Дед опять замолчал, явно предпочитая, чтобы она сама же ответила на этот вопрос. Не мог же он одновременно заниматься двумя делами! А похрустывание в лущилинской кухоньке безошибочно свидетельствовало, что у него сейчас было куда более интересное занятие, чем отвечать на докучливые вопросы бабки.
Однако она сегодня, по-видимому, не намерена была терпеть его молчанку.
— Я тебя спрашиваю! — И, должно быть, тут же перешла к репрессивным действиям, убирая со стола чугунок с мясом. — Хватит! Натрескался!
Дед взмолился:
— Еще только трошечки! Мне ведь всю ночь на дежурстве стоять.
Чугунок опять стукнулся о стол.
— Ну, гляди, на завтра оставь.
В ответ на эту милость дед решил внести в обсуждаемый вопрос и свою лепту:
— А что, если, Пашенька, еще раз того?..
— Чего?
— Припугнуть ее. Ультиматум предъявить.
— Это какой ультиматум? — подозрительно осведомилась бабка.
— Так и сказать, что ежели, значит, она не того, то и другим не обязательно ее секреты соблюдать.
— Али я ей не предъявляла? Я же тебе говорю, что она сейчас как с цепи сорвалась.
Дед подавил вздох и почти совсем перешел на шепот:
— Ну, тогда, значит, остается пойти к нему.
Бабка быстро сказала?
— За это я не берусь.
— Почему?
— У него взгляд пронзительный. Нет, это ты должен сам.
— Я, Пашенька, сейчас занятый. У меня ночью дежурство, а днем ведь и отдыхнуть надо.
— Ничего, весь день после дежурства спишь, как суслик. — И, не давая больше ему сказать ни слова, Лущилиха перешла в наступление: — Завтра до полден поспишь — и прямо к нему.
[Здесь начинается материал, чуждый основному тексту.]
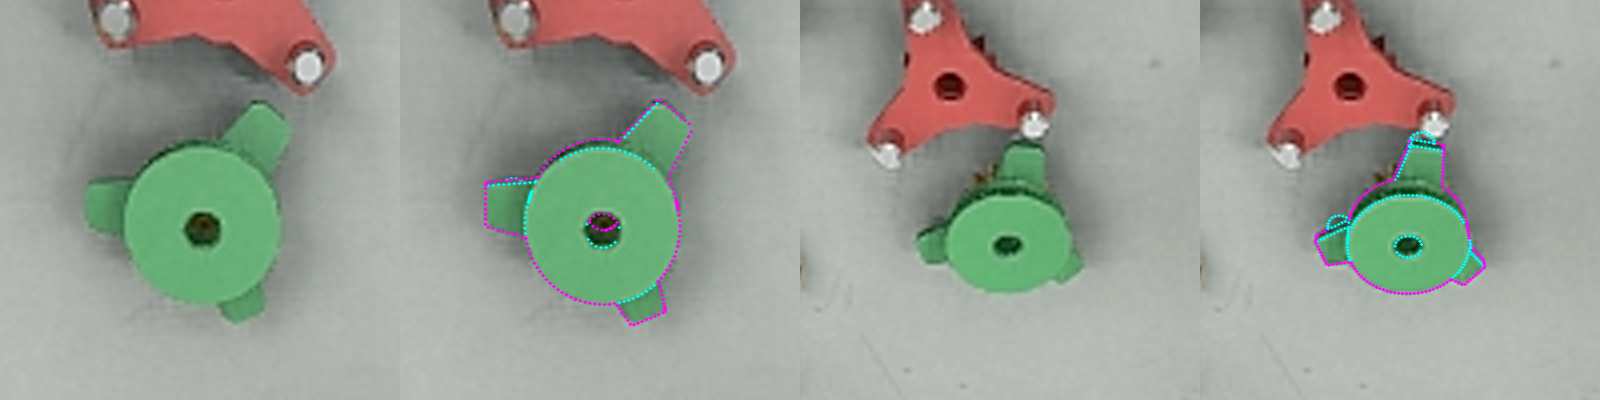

Только ты с дурной головы сразу все не открывай. У него хорошие деньги должны быть: он и с войны, должно, не с пустыми руками пришел. — Инструктируя деда, она все больше понижала голос, и любопытной соседке приходилось все больше влипать ухом в глинобитную стенку кухни. — Ты ему сперва только самую махонькую щелочку открой, а всего, спаси бог, не говори. Его подоить нужно.